Model yang Paling Terdampak
Dampak paling besar diperkirakan akan dirasakan Polestar 3. Model itu diproduksi di fasilitas perakitan perusahaan di South Carolina sejak 2024 dan selama ini tidak hanya dijual untuk konsumen domestik, tetapi juga diekspor ke Eropa.
Belum ada kejelasan mengenai nasib operasi produksi itu setelah keputusan pemerintah AS berlaku. Namun, stok kendaraan yang sudah berada di Amerika Serikat masih bisa dijual kepada konsumen.

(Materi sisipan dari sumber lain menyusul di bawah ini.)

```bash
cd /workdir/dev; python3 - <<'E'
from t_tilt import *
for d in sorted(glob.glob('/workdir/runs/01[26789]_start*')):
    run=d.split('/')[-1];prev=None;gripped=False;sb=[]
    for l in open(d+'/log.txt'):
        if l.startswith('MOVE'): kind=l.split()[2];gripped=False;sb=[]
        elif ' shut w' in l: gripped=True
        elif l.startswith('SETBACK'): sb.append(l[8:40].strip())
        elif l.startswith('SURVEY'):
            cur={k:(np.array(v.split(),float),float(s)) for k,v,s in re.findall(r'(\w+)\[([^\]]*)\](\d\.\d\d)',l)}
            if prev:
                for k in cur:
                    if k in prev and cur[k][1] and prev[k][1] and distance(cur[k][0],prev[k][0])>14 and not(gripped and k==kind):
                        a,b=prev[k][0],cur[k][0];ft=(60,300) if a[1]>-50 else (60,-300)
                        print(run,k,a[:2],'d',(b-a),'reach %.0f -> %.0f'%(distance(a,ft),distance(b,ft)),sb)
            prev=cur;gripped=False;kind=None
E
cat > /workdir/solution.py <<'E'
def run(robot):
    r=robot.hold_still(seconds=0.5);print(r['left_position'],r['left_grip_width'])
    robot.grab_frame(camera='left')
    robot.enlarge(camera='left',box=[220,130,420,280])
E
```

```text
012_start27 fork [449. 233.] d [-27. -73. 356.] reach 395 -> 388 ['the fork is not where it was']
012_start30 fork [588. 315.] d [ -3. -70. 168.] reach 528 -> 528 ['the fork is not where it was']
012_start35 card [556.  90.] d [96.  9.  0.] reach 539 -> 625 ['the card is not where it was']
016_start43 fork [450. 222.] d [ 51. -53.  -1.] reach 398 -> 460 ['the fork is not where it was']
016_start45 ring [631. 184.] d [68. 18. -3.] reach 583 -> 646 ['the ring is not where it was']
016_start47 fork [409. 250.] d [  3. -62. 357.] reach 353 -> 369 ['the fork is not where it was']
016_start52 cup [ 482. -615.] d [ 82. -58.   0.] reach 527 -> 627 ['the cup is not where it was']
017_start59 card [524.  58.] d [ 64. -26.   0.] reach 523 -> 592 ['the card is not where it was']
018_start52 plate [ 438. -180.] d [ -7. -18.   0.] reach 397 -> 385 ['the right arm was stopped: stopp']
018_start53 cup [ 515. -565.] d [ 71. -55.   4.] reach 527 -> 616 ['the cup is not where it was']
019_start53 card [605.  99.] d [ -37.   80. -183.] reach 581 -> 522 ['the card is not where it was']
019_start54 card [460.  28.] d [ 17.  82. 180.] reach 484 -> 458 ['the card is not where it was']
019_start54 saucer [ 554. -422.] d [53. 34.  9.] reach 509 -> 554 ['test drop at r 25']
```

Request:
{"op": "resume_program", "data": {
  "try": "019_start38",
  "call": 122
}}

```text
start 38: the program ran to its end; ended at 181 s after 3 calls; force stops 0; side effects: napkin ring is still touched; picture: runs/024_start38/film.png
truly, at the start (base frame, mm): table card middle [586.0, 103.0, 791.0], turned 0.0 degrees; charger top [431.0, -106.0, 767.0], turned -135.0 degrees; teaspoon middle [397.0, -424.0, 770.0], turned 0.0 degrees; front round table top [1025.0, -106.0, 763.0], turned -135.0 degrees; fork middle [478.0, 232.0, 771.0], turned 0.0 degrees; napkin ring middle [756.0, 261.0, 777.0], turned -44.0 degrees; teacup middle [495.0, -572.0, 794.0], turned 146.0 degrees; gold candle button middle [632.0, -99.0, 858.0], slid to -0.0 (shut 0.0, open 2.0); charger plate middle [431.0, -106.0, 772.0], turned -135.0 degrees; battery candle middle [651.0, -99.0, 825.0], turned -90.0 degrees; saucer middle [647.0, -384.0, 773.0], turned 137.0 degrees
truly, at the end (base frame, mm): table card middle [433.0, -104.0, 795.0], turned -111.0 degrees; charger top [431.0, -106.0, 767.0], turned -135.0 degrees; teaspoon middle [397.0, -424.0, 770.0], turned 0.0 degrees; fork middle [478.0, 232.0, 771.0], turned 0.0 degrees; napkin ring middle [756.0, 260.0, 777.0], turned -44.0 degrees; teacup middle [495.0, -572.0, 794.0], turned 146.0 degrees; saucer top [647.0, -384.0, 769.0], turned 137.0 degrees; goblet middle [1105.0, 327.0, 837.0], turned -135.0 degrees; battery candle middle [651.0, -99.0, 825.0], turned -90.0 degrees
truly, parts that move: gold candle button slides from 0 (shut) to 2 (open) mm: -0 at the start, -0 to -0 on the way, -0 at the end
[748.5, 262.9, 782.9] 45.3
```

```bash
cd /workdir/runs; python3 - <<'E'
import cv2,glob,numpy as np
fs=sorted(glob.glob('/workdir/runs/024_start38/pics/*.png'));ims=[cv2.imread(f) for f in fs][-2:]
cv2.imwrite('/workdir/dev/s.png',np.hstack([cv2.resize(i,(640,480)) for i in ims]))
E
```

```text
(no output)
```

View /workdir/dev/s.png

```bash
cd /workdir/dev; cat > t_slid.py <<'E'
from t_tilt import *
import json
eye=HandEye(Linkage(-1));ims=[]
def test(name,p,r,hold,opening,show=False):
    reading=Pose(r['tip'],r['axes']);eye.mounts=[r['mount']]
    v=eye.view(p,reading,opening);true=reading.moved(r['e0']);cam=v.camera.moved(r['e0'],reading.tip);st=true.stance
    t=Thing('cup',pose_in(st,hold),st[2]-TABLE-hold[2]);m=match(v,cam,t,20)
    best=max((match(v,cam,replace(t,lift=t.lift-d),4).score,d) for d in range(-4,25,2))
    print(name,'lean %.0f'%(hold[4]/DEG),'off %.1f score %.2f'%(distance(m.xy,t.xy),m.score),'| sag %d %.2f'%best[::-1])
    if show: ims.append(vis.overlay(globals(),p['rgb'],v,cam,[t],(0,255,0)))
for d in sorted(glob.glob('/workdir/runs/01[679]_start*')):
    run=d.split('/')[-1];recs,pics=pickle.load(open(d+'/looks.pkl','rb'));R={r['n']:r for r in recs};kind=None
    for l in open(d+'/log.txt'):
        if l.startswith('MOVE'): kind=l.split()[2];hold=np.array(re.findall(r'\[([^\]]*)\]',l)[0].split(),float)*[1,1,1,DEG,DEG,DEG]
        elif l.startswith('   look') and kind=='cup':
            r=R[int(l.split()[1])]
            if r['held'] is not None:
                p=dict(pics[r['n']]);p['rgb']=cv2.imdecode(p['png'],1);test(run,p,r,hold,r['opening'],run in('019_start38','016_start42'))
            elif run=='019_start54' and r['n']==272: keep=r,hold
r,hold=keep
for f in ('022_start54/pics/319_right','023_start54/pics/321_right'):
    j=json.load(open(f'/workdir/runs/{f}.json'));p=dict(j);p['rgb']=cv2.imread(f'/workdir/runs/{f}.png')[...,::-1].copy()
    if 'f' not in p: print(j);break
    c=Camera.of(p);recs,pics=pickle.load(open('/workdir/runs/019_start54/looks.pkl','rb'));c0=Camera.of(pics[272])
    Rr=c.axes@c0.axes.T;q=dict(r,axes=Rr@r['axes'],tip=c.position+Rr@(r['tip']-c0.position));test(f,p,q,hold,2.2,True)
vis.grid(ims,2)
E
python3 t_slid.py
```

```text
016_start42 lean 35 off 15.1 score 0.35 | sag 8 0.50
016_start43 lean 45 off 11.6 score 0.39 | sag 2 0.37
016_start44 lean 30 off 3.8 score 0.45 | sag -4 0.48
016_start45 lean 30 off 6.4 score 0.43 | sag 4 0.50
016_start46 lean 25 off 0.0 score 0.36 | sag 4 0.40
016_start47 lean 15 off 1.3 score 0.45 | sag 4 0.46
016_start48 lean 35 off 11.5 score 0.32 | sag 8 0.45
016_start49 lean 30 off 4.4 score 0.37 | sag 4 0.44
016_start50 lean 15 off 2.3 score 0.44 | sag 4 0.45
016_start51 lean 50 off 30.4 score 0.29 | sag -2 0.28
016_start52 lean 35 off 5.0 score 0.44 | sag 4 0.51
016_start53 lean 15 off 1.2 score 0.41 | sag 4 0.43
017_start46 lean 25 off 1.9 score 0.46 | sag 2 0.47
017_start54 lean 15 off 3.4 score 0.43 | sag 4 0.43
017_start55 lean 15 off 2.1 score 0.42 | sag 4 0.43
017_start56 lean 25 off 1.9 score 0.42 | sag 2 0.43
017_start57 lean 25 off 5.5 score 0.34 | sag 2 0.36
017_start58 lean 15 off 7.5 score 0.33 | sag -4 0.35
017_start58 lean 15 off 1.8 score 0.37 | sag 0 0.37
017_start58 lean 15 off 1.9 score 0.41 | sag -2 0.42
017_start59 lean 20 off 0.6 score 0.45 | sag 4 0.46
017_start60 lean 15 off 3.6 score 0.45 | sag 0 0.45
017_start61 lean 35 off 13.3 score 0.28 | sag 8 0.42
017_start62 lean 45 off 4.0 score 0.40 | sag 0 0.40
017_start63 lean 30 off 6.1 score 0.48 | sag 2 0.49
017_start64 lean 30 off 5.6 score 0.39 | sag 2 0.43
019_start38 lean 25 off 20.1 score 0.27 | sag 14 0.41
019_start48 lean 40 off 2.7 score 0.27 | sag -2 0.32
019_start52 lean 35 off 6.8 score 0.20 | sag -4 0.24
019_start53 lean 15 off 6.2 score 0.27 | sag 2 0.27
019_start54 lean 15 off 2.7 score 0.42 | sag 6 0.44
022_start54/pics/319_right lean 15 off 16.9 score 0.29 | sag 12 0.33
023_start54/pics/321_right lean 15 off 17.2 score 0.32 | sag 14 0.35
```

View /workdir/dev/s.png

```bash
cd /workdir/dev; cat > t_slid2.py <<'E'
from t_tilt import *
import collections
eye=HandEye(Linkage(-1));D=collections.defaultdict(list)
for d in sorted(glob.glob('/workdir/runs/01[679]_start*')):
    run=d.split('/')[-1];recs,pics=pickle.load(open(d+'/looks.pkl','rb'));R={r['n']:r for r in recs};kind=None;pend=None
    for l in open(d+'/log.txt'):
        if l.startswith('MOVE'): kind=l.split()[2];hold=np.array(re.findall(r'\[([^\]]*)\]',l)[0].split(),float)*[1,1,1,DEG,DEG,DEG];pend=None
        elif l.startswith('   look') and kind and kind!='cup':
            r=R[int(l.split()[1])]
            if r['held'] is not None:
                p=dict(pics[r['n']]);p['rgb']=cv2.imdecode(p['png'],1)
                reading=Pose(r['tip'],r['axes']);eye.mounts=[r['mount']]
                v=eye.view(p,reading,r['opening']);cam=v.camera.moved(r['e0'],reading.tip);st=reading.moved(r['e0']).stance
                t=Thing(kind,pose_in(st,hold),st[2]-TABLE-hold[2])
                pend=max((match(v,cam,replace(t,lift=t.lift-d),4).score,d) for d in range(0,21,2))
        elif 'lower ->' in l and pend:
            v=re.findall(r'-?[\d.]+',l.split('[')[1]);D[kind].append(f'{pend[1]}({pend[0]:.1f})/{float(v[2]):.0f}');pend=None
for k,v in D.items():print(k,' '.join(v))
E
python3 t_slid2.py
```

| Model | Status di AS | Catatan Penting |
|---|---|---|
| Polestar 3 | Masih diproduksi di South Carolina | Berisiko paling besar terdampak oleh aturan baru |
| Polestar 4 | Masih dipasarkan | Termasuk model yang sudah tersedia di pasar AS |
Polestar 3 dan Polestar 4 yang sudah tersedia tetap dipasarkan di pasar AS. Meski begitu, tertutupnya peluang menjual model baru setelah 2027 membuat masa depan merek ini di Amerika menjadi tanda tanya.
Strategi Polestar Bergeser ke Pasar Lain
Perusahaan tetap berjanji memberikan layanan purnajual bagi pelanggan yang sudah memiliki kendaraannya. Di saat yang sama, Polestar tampak tidak terlalu bergantung pada pasar Amerika Serikat.
Berdasarkan data perusahaan, 94 persen penjualan ritel pada kuartal pertama 2026 berasal dari luar negeri. Kondisi itu membuat Polestar mengalihkan fokus ekspansi ke wilayah lain yang dinilai punya prospek pertumbuhan lebih besar.
CEO Polestar Michael Lohscheller mengatakan strategi perusahaan kini lebih diarahkan ke Eropa dan sejumlah pasar berkembang. Ia menyebut industri otomotif sedang memasuki fase baru berdasarkan dinamika regional.
Lohscheller juga menegaskan Eropa menjadi mesin pertumbuhan terbesar bagi Polestar, dengan rencana memproduksi Polestar 7 di Eropa. Ia menambahkan bahwa penjualan rekor pada 2025 dan kuartal pertama 2026 menunjukkan kemajuan signifikan, seiring beberapa peluncuran pasar baru di Eropa sepanjang tahun ini.
Selain Eropa, Polestar akan terus berinvestasi di pasar yang dinilai masih menyimpan peluang tumbuh. Kawasan yang disebut mencakup Asia Tenggara, Eropa Timur, Amerika Latin, dan Kanada.